The only way to securely delete with software is the 'Gutmann' method - but it's not easy: it demands at least 35 steps flushed to disk. Even the preliminaries of Gutmann shredding are more protection than the snake oil products give you - and at that point the Gutmann shred is barely starting.

The SPX engine was written in September-October 2000 because people on the PC side were getting ripped off. The state of affairs was deteriorating rapidly. New shredders outdid the older ones in stupidity.

One such product - by what net gurus have called 'the stupidest person on the planet' - actually restored the shredded files by mistake, but left them unlinked, so the user couldn't access them, but the spooks could. That became the final straw.

SPX was written up in the October 2000 hardcopy edition of Windows 2000 Magazine. It was the first 'real' shredder for Windows.

Now it's come to OS X where it's first again.

['SPX' is a contraction of 'ShredPerfect+', the name of a revision of the original product.]

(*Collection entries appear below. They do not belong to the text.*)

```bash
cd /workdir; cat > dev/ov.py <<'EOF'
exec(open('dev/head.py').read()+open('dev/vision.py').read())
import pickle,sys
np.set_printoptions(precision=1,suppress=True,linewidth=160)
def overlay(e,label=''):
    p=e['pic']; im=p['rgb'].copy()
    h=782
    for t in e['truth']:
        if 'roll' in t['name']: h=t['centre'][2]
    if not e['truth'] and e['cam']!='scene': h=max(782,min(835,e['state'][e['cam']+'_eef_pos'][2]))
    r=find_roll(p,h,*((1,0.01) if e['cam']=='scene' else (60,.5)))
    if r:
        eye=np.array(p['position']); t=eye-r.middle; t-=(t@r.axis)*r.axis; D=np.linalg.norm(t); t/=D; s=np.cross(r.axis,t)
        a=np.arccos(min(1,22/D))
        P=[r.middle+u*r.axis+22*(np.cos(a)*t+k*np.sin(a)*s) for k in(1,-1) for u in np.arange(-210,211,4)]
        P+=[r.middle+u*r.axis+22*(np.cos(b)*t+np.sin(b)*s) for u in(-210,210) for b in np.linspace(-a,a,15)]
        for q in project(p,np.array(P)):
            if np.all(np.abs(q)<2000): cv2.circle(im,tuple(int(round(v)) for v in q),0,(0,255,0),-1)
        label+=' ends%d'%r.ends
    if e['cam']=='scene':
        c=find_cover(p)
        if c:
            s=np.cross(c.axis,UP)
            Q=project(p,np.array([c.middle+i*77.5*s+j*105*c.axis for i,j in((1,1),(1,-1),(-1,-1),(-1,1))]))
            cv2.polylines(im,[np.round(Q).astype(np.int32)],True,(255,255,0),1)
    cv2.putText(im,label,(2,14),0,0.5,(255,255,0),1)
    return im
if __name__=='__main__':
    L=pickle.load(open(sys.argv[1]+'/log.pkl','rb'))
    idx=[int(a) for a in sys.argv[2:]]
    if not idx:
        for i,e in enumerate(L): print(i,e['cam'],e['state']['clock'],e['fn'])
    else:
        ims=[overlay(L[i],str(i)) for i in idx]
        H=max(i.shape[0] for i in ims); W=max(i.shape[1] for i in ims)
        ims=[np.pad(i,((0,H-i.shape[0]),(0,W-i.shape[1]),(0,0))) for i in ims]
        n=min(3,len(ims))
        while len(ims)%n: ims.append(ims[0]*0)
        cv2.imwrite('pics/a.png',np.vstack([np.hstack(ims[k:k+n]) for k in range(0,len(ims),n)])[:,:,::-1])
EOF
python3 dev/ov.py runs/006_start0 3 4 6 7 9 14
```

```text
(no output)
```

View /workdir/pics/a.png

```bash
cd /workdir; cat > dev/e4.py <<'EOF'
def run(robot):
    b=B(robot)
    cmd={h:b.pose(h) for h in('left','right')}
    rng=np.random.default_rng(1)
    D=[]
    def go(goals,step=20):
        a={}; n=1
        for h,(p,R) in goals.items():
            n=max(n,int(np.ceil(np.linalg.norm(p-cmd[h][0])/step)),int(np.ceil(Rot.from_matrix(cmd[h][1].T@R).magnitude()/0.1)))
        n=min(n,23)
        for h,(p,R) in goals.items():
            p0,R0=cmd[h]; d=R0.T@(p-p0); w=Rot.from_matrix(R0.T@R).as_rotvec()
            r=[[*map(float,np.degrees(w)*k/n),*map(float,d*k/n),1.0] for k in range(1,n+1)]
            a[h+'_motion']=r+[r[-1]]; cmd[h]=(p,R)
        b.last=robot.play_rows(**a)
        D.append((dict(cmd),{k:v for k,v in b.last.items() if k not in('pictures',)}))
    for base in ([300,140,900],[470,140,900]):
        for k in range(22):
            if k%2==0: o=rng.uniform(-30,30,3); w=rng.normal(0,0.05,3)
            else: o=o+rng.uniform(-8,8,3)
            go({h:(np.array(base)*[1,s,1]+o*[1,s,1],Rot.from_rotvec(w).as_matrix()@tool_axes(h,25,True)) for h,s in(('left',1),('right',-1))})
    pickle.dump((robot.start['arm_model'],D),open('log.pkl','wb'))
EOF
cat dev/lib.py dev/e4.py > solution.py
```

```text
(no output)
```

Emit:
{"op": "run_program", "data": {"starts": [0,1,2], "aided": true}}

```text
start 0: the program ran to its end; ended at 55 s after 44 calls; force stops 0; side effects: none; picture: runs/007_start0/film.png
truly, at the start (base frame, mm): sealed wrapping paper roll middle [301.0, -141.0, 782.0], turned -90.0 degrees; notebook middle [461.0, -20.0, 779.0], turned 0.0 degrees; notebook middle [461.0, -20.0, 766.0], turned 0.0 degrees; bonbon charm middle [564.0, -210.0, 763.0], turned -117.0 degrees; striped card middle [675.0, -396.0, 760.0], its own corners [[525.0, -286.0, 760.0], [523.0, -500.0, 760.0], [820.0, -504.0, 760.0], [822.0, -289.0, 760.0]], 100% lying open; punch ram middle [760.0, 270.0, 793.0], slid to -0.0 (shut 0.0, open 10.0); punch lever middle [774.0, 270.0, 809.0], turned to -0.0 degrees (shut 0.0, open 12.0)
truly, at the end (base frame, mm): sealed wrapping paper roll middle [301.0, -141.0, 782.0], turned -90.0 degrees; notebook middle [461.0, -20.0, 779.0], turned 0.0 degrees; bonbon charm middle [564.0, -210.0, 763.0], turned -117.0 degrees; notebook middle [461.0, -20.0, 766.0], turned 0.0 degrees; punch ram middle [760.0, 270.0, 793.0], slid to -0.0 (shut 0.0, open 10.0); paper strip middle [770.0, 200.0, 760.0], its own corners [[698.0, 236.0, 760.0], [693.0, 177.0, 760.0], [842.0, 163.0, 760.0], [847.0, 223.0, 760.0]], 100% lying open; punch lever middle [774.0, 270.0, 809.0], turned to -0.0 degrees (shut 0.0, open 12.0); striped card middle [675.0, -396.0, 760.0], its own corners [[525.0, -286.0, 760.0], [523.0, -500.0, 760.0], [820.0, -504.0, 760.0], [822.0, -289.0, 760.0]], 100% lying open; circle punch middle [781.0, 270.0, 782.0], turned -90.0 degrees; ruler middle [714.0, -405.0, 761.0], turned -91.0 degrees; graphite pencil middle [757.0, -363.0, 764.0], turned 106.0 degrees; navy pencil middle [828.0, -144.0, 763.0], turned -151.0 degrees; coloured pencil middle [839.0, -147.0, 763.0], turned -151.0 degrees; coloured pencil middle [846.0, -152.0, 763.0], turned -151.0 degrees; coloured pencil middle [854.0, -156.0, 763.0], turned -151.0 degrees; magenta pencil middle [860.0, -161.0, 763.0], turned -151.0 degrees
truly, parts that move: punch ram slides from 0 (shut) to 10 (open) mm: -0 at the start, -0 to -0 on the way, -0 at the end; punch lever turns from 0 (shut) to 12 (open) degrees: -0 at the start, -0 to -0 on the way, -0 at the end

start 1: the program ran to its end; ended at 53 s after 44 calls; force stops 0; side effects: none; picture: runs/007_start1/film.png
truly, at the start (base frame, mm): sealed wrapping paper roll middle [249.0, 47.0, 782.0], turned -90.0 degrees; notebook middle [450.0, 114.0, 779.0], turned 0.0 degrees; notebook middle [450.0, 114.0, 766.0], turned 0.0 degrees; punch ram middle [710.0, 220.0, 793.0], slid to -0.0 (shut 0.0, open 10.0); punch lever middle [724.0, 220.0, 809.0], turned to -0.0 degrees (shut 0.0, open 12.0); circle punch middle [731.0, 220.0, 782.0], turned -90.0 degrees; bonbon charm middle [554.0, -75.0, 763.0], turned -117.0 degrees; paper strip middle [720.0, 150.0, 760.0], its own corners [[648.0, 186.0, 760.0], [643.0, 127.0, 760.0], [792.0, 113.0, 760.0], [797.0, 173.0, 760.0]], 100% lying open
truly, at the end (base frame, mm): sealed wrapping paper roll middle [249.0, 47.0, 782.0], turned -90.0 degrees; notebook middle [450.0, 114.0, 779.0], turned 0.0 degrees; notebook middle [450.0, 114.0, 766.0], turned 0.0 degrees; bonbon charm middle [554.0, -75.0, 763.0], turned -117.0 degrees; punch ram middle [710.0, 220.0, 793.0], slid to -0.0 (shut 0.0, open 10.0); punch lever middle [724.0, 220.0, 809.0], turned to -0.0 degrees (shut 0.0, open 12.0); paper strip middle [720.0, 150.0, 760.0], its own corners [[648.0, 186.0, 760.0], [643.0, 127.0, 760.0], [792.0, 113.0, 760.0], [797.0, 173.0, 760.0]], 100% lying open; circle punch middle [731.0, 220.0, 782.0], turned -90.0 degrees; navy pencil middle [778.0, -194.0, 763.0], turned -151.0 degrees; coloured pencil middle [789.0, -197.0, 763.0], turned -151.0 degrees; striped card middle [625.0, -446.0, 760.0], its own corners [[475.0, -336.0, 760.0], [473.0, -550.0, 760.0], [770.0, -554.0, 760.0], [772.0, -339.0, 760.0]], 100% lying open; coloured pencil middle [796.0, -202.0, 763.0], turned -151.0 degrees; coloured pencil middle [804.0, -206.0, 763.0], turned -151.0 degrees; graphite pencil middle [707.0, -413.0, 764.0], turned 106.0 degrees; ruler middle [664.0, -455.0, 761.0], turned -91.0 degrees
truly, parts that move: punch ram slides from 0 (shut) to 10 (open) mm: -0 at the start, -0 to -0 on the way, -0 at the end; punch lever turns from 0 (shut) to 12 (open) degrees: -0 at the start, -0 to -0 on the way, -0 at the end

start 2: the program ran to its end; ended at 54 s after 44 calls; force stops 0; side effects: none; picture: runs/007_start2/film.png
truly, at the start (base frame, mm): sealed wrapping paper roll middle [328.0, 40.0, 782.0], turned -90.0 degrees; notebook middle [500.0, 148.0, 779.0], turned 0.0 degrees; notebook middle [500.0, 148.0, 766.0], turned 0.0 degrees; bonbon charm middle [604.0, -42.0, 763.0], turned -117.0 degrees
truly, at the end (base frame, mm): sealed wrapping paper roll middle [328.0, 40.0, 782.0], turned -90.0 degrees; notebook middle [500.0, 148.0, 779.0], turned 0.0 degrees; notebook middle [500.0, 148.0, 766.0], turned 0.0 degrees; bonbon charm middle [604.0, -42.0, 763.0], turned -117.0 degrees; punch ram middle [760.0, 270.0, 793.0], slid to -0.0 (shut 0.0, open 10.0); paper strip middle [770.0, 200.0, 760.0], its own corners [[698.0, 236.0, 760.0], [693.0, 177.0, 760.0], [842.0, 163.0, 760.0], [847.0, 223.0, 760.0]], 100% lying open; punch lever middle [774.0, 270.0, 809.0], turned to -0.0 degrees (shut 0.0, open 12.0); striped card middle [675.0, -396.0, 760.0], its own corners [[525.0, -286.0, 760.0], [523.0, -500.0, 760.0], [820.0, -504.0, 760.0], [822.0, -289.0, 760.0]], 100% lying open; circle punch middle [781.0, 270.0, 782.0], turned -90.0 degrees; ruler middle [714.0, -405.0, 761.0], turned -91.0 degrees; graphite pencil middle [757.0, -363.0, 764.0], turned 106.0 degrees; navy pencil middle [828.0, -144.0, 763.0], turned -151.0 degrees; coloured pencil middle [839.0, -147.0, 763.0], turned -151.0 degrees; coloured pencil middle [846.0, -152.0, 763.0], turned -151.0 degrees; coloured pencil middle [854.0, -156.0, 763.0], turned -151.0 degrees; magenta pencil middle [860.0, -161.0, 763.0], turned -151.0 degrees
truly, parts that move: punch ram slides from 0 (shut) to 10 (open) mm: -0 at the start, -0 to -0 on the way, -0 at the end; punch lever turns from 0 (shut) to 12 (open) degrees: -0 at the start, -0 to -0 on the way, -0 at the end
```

SPX shredding is no half-baked 'NISPOM' or 'DOD' or 'NSA' or 'military grade' 'RAM' shred - those so-called methods are useless and easily defeated by modern recovery techniques. The SPX engine uses the only approved method for secure file deletion.

Gutmann shredding implies both four 'front end' and four 'back end' overwrites; a staggering 27 (twenty-seven) additional overwrites are performed in between. The exact nature and order of these overwrites is not known until runtime and is never revealed. After each overwrite, the data is forcibly written out of cache and to disk.

That's the essence of complete Gutmann shredding, but SPX goes farther.

Once the first 35 steps are completed, SPX forcibly overwrites your file one final time with 'zeroes' to make it all look like so many unused, freshly formatted disk sectors - and thus almost impossible for snoopers to know where to begin looking.



As a further weapon in defending your privacy, your file name is then changed to a random value, the file size is truncated to zero, and the file is unlinked from the file system.

And still SPX is not finished: just to rub the noses of the 'secure delete' snake oil salesmen in the mud, SPX now uses the 'approved NISPOM DOD NSA' shredding technique for what it was intended - RAM, computer memory - and shreds its own stack storage data area with a random character, its complement, and all zeroes. And then it rests. Finally.

The next time you read that a program uses 'military grade', 'NISPOM', 'DOD', or 'NSA' shredding, or will 'wipe your files with all zeroes and then all ones' - run for it. Stick with products you can trust. Use SPX - it's better than perfect.

SPX also comes in a command line 'tool' version meant to be integrated into CLIX; now you can 'script' your shredding operations so they're performed regularly with a single mouse click.